Redirect sources and destinations can contain dynamic parameters. A [param] segment captured in the source can be re-used in the destination, which is ideal for migrating a whole URL scheme at once.

// astro.config.mjs
import { defineConfig } from "astro/config";

export default defineConfig({
  redirects: {
    "/articles/[id]": "/blog/[id]",
    "/u/[username]": "/profile/[username]",
    // rest parameters work too
    "/legacy/[...path]": "/new/[...path]",
  },
});

Choosing the status code

By default configured redirects use 301. To use a different code, expand the value into an object with status and destination.

// astro.config.mjs
import { defineConfig } from "astro/config";

export default defineConfig({
  redirects: {
    "/promo": { status: 302, destination: "/sale" },
    "/checkout": { status: 307, destination: "/cart" },
  },
});
StatusMeaningMethod preserved?Use when
301Moved PermanentlyNo (may switch to GET)Permanent URL change; SEO-friendly
302Found (temporary)NoShort-lived redirect (campaign, A/B)
307Temporary RedirectYesTemporary, must keep POST/PUT
308Permanent RedirectYesPermanent, must keep method

Runtime redirects with Astro.redirect

When the destination depends on data only available at request time, such as authentication state, feature flags, or a database lookup, you need an on-demand rendered page and the Astro.redirect() helper. It returns a Response object that you must return from the component script.

---
// src/pages/dashboard.astro
const session = await getSession(Astro.request);

if (!session) {
  return Astro.redirect("/login");
}

// You can also specify a status code
const user = await loadUser(session.userId);
if (!user.onboarded) {
  return Astro.redirect("/onboarding", 302);
}
---
<h1>Welcome back, {user.name}</h1>

The page above must be server-rendered. With output: 'static' (the default in Astro 5) you opt a single page into on-demand rendering by exporting prerender = false, or set output: 'server' for an SSR-by-default site.

---
// src/pages/account.astro
export const prerender = false;

const session = await getSession(Astro.request);
if (!session) return Astro.redirect("/login", 307);
---
<h1>Your account</h1>

Redirecting from API endpoints

Endpoints (.ts route files) return Response objects directly, so you can build a redirect with the standard Response.redirect API or by setting a Location header.

// src/pages/go/[slug].ts
import type { APIRoute } from "astro";

const links: Record<string, string> = {
  twitter: "https://twitter.com/devcraftly",
  github: "https://github.com/devcraftly",
};

export const prerender = false;

export const GET: APIRoute = ({ params, redirect }) => {
  const target = links[params.slug ?? ""];
  if (!target) {
    return new Response("Not found", { status: 404 });
  }
  return redirect(target, 302);
};

A request to /go/github responds with:

Output:

HTTP/1.1 302 Found
Location: https://github.com/devcraftly

Astro.redirect() and the endpoint redirect() helper return a Response — they do not halt execution by themselves. Always return the value, or code below it will keep running and may throw when it tries to render.

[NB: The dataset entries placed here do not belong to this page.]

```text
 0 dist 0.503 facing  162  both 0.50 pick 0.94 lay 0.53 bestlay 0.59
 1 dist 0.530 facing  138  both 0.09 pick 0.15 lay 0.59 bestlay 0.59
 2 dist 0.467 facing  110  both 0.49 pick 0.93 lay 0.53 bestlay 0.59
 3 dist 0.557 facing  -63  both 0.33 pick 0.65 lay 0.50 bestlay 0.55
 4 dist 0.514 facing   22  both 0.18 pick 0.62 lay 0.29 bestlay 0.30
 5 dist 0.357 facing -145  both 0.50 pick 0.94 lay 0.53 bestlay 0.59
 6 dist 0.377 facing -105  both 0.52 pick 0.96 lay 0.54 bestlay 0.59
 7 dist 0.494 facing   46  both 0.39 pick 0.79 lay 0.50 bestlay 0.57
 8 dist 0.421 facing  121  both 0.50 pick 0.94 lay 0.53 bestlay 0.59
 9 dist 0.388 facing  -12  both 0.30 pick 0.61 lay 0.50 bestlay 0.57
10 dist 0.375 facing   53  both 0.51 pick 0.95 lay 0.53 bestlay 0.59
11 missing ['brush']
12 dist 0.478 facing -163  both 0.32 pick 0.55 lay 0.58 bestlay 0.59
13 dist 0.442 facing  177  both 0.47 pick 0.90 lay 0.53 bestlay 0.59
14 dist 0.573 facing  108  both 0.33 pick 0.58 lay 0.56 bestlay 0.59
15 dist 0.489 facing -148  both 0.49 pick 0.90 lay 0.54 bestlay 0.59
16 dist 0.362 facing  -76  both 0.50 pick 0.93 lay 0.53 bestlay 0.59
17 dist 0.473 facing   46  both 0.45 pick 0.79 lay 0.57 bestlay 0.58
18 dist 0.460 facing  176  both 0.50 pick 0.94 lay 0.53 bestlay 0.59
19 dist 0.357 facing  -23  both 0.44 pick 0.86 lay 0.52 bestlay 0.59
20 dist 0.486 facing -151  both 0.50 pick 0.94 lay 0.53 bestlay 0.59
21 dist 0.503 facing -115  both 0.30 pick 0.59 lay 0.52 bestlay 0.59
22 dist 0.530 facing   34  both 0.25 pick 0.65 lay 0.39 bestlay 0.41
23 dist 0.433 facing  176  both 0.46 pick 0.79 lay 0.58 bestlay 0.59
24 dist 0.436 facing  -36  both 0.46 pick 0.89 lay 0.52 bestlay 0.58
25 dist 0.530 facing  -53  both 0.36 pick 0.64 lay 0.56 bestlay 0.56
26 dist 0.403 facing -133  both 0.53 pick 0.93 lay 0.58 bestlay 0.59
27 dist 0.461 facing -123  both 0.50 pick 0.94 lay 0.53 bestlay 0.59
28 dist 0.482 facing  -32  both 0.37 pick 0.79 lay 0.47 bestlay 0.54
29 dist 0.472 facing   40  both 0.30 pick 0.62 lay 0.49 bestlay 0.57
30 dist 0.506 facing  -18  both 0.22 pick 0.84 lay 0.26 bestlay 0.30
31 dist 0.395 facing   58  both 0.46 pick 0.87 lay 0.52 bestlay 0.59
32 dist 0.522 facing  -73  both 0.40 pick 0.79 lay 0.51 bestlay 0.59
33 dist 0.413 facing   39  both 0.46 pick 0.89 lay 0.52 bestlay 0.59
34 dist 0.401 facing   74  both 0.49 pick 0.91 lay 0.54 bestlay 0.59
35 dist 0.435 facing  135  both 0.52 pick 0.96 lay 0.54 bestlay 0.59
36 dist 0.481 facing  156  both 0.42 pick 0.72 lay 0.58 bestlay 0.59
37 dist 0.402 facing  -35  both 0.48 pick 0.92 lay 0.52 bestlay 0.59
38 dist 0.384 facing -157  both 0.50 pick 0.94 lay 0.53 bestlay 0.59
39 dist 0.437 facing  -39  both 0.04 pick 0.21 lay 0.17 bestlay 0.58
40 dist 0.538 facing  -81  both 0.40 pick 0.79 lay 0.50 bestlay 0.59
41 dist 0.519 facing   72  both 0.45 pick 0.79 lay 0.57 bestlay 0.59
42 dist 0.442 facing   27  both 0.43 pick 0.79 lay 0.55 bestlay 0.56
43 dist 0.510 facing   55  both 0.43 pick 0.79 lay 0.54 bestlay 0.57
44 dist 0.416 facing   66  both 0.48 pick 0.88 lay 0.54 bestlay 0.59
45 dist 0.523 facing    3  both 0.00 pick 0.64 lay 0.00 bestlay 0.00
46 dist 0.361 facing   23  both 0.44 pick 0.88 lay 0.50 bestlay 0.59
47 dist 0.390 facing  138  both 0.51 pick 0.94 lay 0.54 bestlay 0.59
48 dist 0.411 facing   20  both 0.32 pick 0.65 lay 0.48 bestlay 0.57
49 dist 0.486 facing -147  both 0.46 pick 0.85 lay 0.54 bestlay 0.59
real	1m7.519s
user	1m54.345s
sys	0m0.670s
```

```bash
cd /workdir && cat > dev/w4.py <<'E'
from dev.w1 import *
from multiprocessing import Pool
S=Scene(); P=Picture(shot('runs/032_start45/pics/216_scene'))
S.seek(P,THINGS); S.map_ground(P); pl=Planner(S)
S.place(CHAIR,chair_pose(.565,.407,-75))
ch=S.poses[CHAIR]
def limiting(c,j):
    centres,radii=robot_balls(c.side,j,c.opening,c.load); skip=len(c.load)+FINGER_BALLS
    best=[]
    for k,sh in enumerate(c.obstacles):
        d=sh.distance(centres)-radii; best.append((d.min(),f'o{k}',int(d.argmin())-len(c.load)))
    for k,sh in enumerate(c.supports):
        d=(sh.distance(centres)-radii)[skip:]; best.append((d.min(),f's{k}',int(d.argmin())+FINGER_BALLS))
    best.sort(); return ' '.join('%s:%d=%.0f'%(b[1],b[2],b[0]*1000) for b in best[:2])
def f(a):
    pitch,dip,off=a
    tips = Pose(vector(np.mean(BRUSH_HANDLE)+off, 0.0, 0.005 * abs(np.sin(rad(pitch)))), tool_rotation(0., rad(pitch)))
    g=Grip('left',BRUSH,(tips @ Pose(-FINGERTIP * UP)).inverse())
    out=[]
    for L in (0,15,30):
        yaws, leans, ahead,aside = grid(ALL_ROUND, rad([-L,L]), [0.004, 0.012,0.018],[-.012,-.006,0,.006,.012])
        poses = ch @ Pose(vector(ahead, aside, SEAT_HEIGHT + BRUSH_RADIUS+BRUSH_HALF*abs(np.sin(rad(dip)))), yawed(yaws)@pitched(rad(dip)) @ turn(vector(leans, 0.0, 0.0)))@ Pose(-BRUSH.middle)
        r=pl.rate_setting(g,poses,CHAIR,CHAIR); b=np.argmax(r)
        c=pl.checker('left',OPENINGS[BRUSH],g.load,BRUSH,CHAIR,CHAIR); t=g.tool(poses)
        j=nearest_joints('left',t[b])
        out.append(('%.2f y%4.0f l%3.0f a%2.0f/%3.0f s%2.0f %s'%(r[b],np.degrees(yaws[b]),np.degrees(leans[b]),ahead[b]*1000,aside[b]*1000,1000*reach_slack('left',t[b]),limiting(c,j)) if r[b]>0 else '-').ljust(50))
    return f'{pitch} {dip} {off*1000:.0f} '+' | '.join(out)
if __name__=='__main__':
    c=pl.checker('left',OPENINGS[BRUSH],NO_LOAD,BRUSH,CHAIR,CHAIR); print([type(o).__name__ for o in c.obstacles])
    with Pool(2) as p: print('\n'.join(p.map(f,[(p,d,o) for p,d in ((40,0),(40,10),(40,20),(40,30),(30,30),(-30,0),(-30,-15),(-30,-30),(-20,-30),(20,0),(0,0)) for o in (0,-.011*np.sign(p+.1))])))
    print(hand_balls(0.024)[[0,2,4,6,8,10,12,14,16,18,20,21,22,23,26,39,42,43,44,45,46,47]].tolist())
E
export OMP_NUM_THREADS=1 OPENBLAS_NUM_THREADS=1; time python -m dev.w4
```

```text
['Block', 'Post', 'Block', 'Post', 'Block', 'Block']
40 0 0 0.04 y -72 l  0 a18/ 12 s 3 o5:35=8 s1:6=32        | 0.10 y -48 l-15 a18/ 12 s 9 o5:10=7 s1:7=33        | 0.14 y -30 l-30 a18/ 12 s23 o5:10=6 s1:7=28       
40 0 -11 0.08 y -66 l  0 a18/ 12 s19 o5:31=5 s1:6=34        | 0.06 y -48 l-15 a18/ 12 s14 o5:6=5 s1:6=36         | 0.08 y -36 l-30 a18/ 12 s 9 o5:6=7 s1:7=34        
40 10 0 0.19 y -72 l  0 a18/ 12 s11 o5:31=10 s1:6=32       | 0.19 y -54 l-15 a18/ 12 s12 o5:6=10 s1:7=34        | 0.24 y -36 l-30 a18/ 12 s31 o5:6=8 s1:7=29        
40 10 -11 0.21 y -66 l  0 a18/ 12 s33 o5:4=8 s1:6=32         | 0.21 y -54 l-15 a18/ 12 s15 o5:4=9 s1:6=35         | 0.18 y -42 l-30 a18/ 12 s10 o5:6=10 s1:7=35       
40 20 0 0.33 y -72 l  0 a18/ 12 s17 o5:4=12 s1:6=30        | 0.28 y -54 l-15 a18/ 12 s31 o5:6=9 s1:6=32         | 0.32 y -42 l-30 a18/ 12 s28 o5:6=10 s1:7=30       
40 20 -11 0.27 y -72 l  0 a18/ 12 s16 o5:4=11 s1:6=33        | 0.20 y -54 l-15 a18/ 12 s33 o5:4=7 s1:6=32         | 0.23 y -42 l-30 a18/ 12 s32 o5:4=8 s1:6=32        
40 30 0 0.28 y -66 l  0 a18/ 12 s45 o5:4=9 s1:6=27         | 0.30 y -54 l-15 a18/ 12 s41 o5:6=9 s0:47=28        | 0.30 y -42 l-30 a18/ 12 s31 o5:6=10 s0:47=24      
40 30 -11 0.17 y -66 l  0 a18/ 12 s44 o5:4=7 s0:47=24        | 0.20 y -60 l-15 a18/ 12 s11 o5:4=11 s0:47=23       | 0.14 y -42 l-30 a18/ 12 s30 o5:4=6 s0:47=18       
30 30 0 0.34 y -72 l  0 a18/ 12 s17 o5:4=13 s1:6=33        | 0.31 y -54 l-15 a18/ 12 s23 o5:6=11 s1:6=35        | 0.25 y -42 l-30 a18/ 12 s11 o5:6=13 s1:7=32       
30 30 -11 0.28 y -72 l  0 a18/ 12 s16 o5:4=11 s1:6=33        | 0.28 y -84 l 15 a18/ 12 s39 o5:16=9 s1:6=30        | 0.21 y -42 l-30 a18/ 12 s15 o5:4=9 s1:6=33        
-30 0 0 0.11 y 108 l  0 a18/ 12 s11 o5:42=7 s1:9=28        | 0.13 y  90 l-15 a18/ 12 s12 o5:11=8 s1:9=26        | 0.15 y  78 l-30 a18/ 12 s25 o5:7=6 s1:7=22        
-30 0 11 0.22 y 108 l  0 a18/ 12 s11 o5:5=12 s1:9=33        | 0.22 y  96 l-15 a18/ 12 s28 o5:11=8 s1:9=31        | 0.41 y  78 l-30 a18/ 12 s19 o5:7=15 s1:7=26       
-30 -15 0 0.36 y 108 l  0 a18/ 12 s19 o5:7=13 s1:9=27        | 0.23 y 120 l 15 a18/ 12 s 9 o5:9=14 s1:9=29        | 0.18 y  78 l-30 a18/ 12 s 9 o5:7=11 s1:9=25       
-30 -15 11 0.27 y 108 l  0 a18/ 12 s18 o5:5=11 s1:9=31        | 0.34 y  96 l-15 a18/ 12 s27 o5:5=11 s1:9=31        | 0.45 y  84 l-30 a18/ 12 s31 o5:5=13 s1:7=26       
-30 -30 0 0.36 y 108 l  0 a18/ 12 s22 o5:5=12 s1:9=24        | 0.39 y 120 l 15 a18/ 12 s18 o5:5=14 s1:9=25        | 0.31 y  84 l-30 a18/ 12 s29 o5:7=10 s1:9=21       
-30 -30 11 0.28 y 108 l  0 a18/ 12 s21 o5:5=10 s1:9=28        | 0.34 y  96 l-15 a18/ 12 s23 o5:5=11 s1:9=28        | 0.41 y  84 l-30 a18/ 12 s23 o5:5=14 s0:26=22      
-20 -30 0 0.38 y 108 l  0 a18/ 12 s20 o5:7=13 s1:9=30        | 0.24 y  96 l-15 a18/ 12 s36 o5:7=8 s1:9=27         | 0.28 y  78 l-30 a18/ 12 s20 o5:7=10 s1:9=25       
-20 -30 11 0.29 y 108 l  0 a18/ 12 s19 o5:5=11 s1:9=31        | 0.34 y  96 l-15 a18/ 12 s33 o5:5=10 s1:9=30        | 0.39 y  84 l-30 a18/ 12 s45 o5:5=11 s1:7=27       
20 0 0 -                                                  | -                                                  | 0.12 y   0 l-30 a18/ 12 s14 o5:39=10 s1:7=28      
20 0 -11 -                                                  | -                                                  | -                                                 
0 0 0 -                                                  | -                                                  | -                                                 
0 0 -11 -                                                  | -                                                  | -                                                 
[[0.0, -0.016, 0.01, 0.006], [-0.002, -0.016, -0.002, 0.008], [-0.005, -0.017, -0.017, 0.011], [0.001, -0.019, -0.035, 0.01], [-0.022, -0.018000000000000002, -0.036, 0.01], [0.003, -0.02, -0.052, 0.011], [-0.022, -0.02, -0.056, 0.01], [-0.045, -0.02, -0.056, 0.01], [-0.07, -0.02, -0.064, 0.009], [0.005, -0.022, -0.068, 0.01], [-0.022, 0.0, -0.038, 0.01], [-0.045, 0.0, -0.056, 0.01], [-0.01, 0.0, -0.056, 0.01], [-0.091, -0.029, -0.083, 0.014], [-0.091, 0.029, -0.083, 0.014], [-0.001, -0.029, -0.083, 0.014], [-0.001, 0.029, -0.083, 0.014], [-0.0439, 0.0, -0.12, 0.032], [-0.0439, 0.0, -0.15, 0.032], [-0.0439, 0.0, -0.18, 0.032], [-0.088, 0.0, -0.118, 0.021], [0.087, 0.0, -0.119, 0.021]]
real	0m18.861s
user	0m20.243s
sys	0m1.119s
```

Static vs runtime: which to use

AspectConfigured (redirects)Runtime (Astro.redirect)
Defined inastro.config.mjsPage/endpoint script
Decision timeBuild timePer request
Needs SSR?No (static emits meta-refresh)Yes (prerender = false)
Best forKnown, fixed URL movesAuth, data-driven logic
Edge supportOften native via adapterRuns in the server function

Best Practices

  • Prefer configured redirects for known, permanent URL changes — they are simpler, cacheable, and frequently run natively at the edge.
  • Use 301/308 for permanent moves so search engines transfer ranking; reserve 302/307 for genuinely temporary redirects.
  • Choose 307/308 whenever the original HTTP method (POST, PUT) must be preserved across the redirect.
  • Always return the Response from Astro.redirect() so the rest of the script does not execute.
  • Set export const prerender = false (or output: 'server') on any page that issues runtime redirects, since static pages cannot make per-request decisions.
  • Avoid redirect chains and loops; redirect straight to the final destination to keep requests fast and crawlable.
  • Keep redirect maps under version control and audit them after each refactor to prune stale entries.